Founded in Oakland in 2009, ThredUp built its inventory by sending prepaid packages, or “clean out kits,” to sellers, who fill the bags with used clothes and accessories and mail them back.
The website joins Poshmark, which went public in January, and The RealReal, which went public in 2019, on the Nasdaq stock market.
The three companies are all leaders in secondhand shopping, but they take different approaches to resale. The RealReal consigns high-end brands exclusively. Poshmark allows sellers to directly list their items. ThredUp has formed partnerships with brands including Gap, Walmart and Macy’s, helping these large retailers incorporate resale into their stores and e-commerce platforms.

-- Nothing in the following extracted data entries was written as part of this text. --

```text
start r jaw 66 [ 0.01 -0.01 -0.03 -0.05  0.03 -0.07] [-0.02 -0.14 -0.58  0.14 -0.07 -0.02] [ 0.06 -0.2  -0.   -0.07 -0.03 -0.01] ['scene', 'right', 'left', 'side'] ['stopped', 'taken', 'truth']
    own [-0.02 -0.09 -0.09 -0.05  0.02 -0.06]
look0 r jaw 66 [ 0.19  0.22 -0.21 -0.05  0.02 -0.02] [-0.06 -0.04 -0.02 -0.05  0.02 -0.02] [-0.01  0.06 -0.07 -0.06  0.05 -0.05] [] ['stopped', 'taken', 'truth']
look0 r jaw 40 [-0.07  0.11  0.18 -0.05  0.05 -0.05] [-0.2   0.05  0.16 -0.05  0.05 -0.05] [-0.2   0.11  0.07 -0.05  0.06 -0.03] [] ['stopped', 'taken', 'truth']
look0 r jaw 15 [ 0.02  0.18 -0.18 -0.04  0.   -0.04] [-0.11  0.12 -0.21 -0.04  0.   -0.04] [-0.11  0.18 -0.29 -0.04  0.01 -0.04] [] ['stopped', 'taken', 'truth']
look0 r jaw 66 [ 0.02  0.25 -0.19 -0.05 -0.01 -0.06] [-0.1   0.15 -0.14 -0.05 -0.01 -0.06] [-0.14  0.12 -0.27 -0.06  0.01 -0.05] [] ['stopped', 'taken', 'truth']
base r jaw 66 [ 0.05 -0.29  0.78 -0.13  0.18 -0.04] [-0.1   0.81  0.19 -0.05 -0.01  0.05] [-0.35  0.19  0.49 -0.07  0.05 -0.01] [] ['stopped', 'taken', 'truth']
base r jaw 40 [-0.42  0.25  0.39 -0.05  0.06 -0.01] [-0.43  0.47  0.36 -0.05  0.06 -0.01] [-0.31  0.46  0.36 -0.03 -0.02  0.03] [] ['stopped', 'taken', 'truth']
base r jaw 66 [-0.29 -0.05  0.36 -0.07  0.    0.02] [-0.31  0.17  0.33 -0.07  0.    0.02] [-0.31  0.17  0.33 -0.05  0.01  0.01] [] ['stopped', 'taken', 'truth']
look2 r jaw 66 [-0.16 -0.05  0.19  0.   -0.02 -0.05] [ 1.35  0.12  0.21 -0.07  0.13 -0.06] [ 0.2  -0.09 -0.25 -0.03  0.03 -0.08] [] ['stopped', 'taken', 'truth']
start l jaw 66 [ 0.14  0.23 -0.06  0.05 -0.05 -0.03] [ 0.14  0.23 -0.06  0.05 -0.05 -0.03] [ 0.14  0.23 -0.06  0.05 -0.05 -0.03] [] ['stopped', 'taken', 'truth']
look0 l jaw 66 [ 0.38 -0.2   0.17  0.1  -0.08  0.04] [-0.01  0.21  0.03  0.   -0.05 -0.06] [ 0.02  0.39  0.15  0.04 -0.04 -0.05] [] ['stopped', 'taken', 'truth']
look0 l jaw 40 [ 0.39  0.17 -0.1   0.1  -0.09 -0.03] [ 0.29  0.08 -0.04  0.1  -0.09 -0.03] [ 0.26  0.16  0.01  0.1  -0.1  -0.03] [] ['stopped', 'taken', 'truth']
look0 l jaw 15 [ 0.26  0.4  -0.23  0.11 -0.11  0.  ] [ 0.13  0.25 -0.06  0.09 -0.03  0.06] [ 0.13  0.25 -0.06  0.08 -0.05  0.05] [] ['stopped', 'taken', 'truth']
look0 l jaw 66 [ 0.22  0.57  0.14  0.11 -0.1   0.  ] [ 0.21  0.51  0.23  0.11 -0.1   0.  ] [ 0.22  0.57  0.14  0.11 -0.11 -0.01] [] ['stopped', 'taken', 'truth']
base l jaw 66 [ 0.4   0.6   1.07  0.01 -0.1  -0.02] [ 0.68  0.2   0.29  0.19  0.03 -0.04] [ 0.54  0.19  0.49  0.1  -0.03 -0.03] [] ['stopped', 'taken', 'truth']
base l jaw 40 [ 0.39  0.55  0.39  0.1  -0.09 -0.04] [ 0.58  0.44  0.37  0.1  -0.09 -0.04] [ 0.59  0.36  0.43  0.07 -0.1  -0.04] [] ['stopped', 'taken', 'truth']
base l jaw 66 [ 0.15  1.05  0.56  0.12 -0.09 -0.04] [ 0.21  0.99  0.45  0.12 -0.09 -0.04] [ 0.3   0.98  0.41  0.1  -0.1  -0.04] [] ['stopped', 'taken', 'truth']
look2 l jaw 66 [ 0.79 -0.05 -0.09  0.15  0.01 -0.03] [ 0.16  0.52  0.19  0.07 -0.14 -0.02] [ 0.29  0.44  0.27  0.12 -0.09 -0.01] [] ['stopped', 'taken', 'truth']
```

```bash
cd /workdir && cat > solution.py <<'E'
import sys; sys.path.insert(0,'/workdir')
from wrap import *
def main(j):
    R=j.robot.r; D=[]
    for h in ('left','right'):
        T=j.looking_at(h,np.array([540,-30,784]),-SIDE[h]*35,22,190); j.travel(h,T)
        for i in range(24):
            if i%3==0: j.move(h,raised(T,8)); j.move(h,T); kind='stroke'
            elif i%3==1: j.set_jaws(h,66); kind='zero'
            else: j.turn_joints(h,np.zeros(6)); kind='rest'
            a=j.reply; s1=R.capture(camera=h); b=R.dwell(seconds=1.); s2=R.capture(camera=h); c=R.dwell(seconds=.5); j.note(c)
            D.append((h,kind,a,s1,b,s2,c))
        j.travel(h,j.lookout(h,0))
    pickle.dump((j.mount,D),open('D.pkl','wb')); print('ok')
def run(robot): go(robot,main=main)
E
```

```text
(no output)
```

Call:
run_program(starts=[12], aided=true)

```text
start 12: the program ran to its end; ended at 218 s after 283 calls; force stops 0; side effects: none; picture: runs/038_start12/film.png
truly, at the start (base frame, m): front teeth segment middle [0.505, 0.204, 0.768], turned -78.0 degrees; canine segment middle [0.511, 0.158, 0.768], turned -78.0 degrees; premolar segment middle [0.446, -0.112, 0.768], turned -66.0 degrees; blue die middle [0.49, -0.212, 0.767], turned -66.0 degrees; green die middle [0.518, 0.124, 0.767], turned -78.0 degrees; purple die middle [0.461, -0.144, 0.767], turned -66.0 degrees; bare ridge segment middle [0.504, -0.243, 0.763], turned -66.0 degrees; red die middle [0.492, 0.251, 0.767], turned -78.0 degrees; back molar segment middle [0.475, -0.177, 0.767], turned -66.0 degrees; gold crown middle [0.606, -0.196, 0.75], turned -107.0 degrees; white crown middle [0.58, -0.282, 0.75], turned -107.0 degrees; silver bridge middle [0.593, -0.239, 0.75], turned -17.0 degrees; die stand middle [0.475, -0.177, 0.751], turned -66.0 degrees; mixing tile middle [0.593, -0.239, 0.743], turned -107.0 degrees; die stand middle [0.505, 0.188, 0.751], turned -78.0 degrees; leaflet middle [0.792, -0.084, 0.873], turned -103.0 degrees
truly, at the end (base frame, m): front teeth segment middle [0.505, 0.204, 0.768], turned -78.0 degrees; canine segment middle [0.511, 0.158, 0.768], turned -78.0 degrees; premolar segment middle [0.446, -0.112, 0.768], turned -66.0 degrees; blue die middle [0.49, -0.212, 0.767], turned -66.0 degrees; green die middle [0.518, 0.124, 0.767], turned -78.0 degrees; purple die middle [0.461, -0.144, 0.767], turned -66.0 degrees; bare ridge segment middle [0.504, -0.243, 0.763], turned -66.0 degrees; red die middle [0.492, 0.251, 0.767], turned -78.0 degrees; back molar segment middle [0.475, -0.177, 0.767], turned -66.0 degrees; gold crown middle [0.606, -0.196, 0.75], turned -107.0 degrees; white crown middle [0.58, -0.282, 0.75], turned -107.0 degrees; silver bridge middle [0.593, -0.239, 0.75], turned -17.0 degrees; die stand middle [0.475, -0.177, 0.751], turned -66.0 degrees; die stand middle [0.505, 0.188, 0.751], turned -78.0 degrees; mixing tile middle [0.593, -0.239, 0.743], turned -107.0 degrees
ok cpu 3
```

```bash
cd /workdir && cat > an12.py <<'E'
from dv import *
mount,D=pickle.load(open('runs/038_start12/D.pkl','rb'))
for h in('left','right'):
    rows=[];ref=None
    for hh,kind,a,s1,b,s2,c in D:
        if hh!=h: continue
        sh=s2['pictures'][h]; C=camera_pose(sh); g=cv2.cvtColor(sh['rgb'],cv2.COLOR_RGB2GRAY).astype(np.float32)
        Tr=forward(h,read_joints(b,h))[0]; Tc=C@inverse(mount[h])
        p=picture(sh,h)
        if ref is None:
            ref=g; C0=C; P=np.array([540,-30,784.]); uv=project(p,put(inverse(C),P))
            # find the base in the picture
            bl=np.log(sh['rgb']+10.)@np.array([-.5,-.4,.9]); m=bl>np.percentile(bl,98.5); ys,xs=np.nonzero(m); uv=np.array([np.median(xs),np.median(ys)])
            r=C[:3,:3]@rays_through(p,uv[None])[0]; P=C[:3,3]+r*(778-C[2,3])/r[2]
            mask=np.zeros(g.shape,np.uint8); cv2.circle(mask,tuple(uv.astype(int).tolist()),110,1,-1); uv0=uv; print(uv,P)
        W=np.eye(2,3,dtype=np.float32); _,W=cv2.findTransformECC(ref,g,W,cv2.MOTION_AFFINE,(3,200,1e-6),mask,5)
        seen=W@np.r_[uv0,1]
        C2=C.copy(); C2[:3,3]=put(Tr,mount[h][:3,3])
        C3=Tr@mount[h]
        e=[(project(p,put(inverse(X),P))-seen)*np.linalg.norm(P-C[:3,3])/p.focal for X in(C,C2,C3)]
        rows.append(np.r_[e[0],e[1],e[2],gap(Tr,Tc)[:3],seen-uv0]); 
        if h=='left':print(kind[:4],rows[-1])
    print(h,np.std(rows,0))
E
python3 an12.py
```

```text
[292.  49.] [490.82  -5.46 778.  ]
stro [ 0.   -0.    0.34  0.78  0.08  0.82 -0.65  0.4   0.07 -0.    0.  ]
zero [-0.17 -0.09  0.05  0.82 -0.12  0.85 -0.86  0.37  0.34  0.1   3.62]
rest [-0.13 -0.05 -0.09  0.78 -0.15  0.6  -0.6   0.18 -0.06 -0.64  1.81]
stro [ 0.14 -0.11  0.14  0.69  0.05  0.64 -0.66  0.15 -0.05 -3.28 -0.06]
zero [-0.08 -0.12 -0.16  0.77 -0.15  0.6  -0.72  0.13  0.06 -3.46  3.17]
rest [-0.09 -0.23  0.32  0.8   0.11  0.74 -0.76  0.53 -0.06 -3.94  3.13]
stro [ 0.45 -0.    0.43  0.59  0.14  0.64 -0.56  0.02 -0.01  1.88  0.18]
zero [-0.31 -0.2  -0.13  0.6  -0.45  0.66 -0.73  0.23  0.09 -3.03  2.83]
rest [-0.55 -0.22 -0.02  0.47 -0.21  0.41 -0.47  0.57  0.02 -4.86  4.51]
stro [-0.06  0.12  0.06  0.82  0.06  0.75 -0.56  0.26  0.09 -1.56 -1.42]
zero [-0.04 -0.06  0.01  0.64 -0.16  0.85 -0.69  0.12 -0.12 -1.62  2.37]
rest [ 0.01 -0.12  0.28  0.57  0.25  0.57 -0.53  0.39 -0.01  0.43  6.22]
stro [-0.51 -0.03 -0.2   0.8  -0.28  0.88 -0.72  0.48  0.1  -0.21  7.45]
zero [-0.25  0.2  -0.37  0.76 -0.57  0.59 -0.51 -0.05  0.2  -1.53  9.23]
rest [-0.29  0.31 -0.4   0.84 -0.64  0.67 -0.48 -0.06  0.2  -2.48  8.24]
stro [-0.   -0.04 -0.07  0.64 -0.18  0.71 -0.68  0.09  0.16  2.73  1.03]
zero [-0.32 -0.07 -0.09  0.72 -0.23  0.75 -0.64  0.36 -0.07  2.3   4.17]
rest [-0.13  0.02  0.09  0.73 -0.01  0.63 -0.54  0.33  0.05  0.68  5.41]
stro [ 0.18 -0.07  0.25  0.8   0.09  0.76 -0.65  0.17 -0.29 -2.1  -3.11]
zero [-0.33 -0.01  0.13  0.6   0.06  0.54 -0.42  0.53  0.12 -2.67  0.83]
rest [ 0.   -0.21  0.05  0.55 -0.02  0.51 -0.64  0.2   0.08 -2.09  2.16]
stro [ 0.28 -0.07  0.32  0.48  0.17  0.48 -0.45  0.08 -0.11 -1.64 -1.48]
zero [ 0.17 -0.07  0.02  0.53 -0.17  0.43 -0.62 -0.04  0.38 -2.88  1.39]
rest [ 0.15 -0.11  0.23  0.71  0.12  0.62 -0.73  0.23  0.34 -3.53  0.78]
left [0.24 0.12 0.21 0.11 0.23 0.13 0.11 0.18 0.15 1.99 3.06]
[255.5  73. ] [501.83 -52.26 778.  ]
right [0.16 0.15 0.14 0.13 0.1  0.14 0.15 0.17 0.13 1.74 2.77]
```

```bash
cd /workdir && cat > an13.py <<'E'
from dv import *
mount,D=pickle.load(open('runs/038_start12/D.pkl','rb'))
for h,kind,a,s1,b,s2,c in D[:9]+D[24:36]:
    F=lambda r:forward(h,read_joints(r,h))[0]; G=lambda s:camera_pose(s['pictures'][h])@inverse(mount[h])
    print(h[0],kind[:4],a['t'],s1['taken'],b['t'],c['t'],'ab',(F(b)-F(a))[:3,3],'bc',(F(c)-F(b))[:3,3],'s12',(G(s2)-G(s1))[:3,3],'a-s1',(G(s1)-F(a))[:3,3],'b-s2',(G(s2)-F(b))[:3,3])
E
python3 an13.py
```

All three emphasize the environmental benefits of resale — but ThredUp more so than its competitors. The company refers to itself as a “force for good” and has criticized the fashion industry’s carbon footprint, including by writing open letters to luxury brands like Burberry that have burned their unsold inventory.
James Reinhart, the chief executive and a co-founder of ThredUp, said Thursday that the company was “ushering in a more circular future for fashion by helping new waves of consumers, brands and retailers take steps toward sustainability.”
With the retail analytics firm GlobalData, ThredUp also publishes a widely cited annual “Resale Report,” which tracks growth of the secondhand market. By the end of 2021, the market value of online resale is estimated to grow to $12 billion, up from $7 billion in 2019, according to the last year’s report.
Much of that growth has been attributed to Generation Z’s preference for online shopping and passion for sustainability. ThredUp’s revenue was $186 million in 2020 (up from $163.8 million in 2019). It posted a net loss of $47.9 million last year.
Still, the company was not immune to retail’s upheaval during the pandemic, as detailed in a March filing with the Securities and Exchange Commission. Average monthly orders have now returned to prepandemic levels, ThredUp said, but the company has not “seen sustained growth” in the time since.